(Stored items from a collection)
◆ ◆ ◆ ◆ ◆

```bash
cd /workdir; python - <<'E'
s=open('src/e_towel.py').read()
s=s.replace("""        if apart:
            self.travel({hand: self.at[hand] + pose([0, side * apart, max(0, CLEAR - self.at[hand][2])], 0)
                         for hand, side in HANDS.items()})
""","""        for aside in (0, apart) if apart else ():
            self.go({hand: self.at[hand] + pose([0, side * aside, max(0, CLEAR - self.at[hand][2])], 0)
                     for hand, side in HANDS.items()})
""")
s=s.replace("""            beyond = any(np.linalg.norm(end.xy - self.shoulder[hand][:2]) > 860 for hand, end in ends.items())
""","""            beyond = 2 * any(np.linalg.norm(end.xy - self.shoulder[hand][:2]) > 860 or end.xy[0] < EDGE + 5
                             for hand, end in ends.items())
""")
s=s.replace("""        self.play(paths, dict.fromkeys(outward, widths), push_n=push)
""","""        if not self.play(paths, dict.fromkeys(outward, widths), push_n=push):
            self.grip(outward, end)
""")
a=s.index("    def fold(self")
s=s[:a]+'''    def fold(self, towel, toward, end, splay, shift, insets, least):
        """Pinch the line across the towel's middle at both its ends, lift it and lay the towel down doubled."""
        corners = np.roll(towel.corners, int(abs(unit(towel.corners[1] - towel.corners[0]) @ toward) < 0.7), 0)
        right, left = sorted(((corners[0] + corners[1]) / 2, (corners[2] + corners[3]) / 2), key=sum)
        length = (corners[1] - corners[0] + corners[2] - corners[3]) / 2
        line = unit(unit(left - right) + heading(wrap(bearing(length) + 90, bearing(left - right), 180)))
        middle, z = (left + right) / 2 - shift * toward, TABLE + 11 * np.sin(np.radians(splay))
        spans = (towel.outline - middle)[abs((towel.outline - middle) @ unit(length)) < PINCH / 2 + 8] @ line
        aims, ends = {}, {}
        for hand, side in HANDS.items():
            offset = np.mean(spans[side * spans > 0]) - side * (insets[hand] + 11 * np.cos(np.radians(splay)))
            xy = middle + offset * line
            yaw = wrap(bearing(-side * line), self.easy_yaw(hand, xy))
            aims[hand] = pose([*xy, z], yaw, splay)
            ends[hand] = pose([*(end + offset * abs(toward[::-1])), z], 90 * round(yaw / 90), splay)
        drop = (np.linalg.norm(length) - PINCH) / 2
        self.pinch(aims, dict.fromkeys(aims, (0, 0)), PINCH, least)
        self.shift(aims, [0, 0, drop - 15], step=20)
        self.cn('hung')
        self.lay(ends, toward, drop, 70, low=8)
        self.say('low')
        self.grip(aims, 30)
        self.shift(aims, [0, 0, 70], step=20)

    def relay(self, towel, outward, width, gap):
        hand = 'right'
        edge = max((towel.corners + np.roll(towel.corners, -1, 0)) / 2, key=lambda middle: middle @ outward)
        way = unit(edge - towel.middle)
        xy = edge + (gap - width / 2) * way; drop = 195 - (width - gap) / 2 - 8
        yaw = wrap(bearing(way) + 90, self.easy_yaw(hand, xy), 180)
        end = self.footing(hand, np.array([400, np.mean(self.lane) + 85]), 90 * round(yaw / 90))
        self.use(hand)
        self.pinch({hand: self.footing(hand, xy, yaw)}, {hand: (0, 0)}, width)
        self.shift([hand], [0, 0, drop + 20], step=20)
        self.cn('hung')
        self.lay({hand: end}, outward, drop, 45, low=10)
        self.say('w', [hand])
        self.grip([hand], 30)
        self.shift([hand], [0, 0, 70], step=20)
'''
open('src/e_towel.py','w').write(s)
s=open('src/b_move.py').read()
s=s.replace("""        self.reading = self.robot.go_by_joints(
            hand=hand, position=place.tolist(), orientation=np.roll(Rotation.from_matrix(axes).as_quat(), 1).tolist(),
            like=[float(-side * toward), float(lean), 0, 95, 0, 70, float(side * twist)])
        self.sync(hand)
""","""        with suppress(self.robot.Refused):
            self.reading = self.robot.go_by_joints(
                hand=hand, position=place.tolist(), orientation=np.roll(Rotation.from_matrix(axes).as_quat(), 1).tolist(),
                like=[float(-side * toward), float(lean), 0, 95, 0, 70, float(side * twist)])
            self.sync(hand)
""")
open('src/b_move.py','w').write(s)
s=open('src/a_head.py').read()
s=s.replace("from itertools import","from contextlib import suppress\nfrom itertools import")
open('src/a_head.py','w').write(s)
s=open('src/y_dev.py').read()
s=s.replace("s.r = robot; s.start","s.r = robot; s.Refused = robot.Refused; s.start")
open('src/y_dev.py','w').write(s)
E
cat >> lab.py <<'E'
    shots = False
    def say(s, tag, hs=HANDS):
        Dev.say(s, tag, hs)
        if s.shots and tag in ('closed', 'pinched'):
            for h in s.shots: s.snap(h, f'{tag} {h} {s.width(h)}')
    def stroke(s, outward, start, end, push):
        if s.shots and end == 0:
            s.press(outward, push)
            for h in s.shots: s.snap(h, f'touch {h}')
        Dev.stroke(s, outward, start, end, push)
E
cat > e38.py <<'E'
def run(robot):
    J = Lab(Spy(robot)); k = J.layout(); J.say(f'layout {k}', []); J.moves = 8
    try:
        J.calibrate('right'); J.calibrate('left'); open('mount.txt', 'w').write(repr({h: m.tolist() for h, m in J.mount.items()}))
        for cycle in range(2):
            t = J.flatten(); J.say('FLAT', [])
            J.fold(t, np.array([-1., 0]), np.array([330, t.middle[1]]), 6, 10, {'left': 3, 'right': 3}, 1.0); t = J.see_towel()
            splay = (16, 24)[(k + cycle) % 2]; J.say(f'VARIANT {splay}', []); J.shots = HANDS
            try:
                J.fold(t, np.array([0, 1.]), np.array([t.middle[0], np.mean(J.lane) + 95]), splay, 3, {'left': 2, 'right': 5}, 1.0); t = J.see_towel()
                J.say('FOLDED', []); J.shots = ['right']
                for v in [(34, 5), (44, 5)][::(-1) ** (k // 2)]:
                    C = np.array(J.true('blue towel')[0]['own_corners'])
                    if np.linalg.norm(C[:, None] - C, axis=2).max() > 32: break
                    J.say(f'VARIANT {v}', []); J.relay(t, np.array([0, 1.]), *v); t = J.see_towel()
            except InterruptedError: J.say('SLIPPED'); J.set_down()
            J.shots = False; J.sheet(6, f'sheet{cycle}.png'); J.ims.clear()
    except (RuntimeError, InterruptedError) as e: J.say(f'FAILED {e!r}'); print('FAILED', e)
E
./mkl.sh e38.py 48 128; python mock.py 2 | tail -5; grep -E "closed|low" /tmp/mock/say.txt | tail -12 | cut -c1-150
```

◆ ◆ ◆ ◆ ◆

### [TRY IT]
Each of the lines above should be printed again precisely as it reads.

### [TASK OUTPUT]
```bash
cd /workdir; python - <<'E'
s=open('src/e_towel.py').read()
s=s.replace("""        if apart:
            self.travel({hand: self.at[hand] + pose([0, side * apart, max(0, CLEAR - self.at[hand][2])], 0)
                         for hand, side in HANDS.items()})
""","""        for aside in (0, apart) if apart else ():
            self.go({hand: self.at[hand] + pose([0, side * aside, max(0, CLEAR - self.at[hand][2])], 0)
                     for hand, side in HANDS.items()})
""")
s=s.replace("""            beyond = any(np.linalg.norm(end.xy - self.shoulder[hand][:2]) > 860 for hand, end in ends.items())
""","""            beyond = 2 * any(np.linalg.norm(end.xy - self.shoulder[hand][:2]) > 860 or end.xy[0] < EDGE + 5
                             for hand, end in ends.items())
""")
s=s.replace("""        self.play(paths, dict.fromkeys(outward, widths), push_n=push)
""","""        if not self.play(paths, dict.fromkeys(outward, widths), push_n=push):
            self.grip(outward, end)
""")
a=s.index("    def fold(self")
s=s[:a]+'''    def fold(self, towel, toward, end, splay, shift, insets, least):
        """Pinch the line across the towel's middle at both its ends, lift it and lay the towel down doubled."""
        corners = np.roll(towel.corners, int(abs(unit(towel.corners[1] - towel.corners[0]) @ toward) < 0.7), 0)
        right, left = sorted(((corners[0] + corners[1]) / 2, (corners[2] + corners[3]) / 2), key=sum)
        length = (corners[1] - corners[0] + corners[2] - corners[3]) / 2
        line = unit(unit(left - right) + heading(wrap(bearing(length) + 90, bearing(left - right), 180)))
        middle, z = (left + right) / 2 - shift * toward, TABLE + 11 * np.sin(np.radians(splay))
        spans = (towel.outline - middle)[abs((towel.outline - middle) @ unit(length)) < PINCH / 2 + 8] @ line
        aims, ends = {}, {}
        for hand, side in HANDS.items():
            offset = np.mean(spans[side * spans > 0]) - side * (insets[hand] + 11 * np.cos(np.radians(splay)))
            xy = middle + offset * line
            yaw = wrap(bearing(-side * line), self.easy_yaw(hand, xy))
            aims[hand] = pose([*xy, z], yaw, splay)
            ends[hand] = pose([*(end + offset * abs(toward[::-1])), z], 90 * round(yaw / 90), splay)
        drop = (np.linalg.norm(length) - PINCH) / 2
        self.pinch(aims, dict.fromkeys(aims, (0, 0)), PINCH, least)
        self.shift(aims, [0, 0, drop - 15], step=20)
        self.cn('hung')
        self.lay(ends, toward, drop, 70, low=8)
        self.say('low')
        self.grip(aims, 30)
        self.shift(aims, [0, 0, 70], step=20)

    def relay(self, towel, outward, width, gap):
        hand = 'right'
        edge = max((towel.corners + np.roll(towel.corners, -1, 0)) / 2, key=lambda middle: middle @ outward)
        way = unit(edge - towel.middle)
        xy = edge + (gap - width / 2) * way; drop = 195 - (width - gap) / 2 - 8
        yaw = wrap(bearing(way) + 90, self.easy_yaw(hand, xy), 180)
        end = self.footing(hand, np.array([400, np.mean(self.lane) + 85]), 90 * round(yaw / 90))
        self.use(hand)
        self.pinch({hand: self.footing(hand, xy, yaw)}, {hand: (0, 0)}, width)
        self.shift([hand], [0, 0, drop + 20], step=20)
        self.cn('hung')
        self.lay({hand: end}, outward, drop, 45, low=10)
        self.say('w', [hand])
        self.grip([hand], 30)
        self.shift([hand], [0, 0, 70], step=20)
'''
open('src/e_towel.py','w').write(s)
s=open('src/b_move.py').read()
s=s.replace("""        self.reading = self.robot.go_by_joints(
            hand=hand, position=place.tolist(), orientation=np.roll(Rotation.from_matrix(axes).as_quat(), 1).tolist(),
            like=[float(-side * toward), float(lean), 0, 95, 0, 70, float(side * twist)])
        self.sync(hand)
""","""        with suppress(self.robot.Refused):
            self.reading = self.robot.go_by_joints(
                hand=hand, position=place.tolist(), orientation=np.roll(Rotation.from_matrix(axes).as_quat(), 1).tolist(),
                like=[float(-side * toward), float(lean), 0, 95, 0, 70, float(side * twist)])
            self.sync(hand)
""")
open('src/b_move.py','w').write(s)
s=open('src/a_head.py').read()
s=s.replace("from itertools import","from contextlib import suppress\nfrom itertools import")
open('src/a_head.py','w').write(s)
s=open('src/y_dev.py').read()
s=s.replace("s.r = robot; s.start","s.r = robot; s.Refused = robot.Refused; s.start")
open('src/y_dev.py','w').write(s)
E
cat >> lab.py <<'E'
    shots = False
    def say(s, tag, hs=HANDS):
        Dev.say(s, tag, hs)
        if s.shots and tag in ('closed', 'pinched'):
            for h in s.shots: s.snap(h, f'{tag} {h} {s.width(h)}')
    def stroke(s, outward, start, end, push):
        if s.shots and end == 0:
            s.press(outward, push)
            for h in s.shots: s.snap(h, f'touch {h}')
        Dev.stroke(s, outward, start, end, push)
E
cat > e38.py <<'E'
def run(robot):
    J = Lab(Spy(robot)); k = J.layout(); J.say(f'layout {k}', []); J.moves = 8
    try:
        J.calibrate('right'); J.calibrate('left'); open('mount.txt', 'w').write(repr({h: m.tolist() for h, m in J.mount.items()}))
        for cycle in range(2):
            t = J.flatten(); J.say('FLAT', [])
            J.fold(t, np.array([-1., 0]), np.array([330, t.middle[1]]), 6, 10, {'left': 3, 'right': 3}, 1.0); t = J.see_towel()
            splay = (16, 24)[(k + cycle) % 2]; J.say(f'VARIANT {splay}', []); J.shots = HANDS
            try:
                J.fold(t, np.array([0, 1.]), np.array([t.middle[0], np.mean(J.lane) + 95]), splay, 3, {'left': 2, 'right': 5}, 1.0); t = J.see_towel()
                J.say('FOLDED', []); J.shots = ['right']
                for v in [(34, 5), (44, 5)][::(-1) ** (k // 2)]:
                    C = np.array(J.true('blue towel')[0]['own_corners'])
                    if np.linalg.norm(C[:, None] - C, axis=2).max() > 32: break
                    J.say(f'VARIANT {v}', []); J.relay(t, np.array([0, 1.]), *v); t = J.see_towel()
            except InterruptedError: J.say('SLIPPED'); J.set_down()
            J.shots = False; J.sheet(6, f'sheet{cycle}.png'); J.ims.clear()
    except (RuntimeError, InterruptedError) as e: J.say(f'FAILED {e!r}'); print('FAILED', e)
E
./mkl.sh e38.py 48 128; python mock.py 2 | tail -5; grep -E "closed|low" /tmp/mock/say.txt | tail -12 | cut -c1-150
```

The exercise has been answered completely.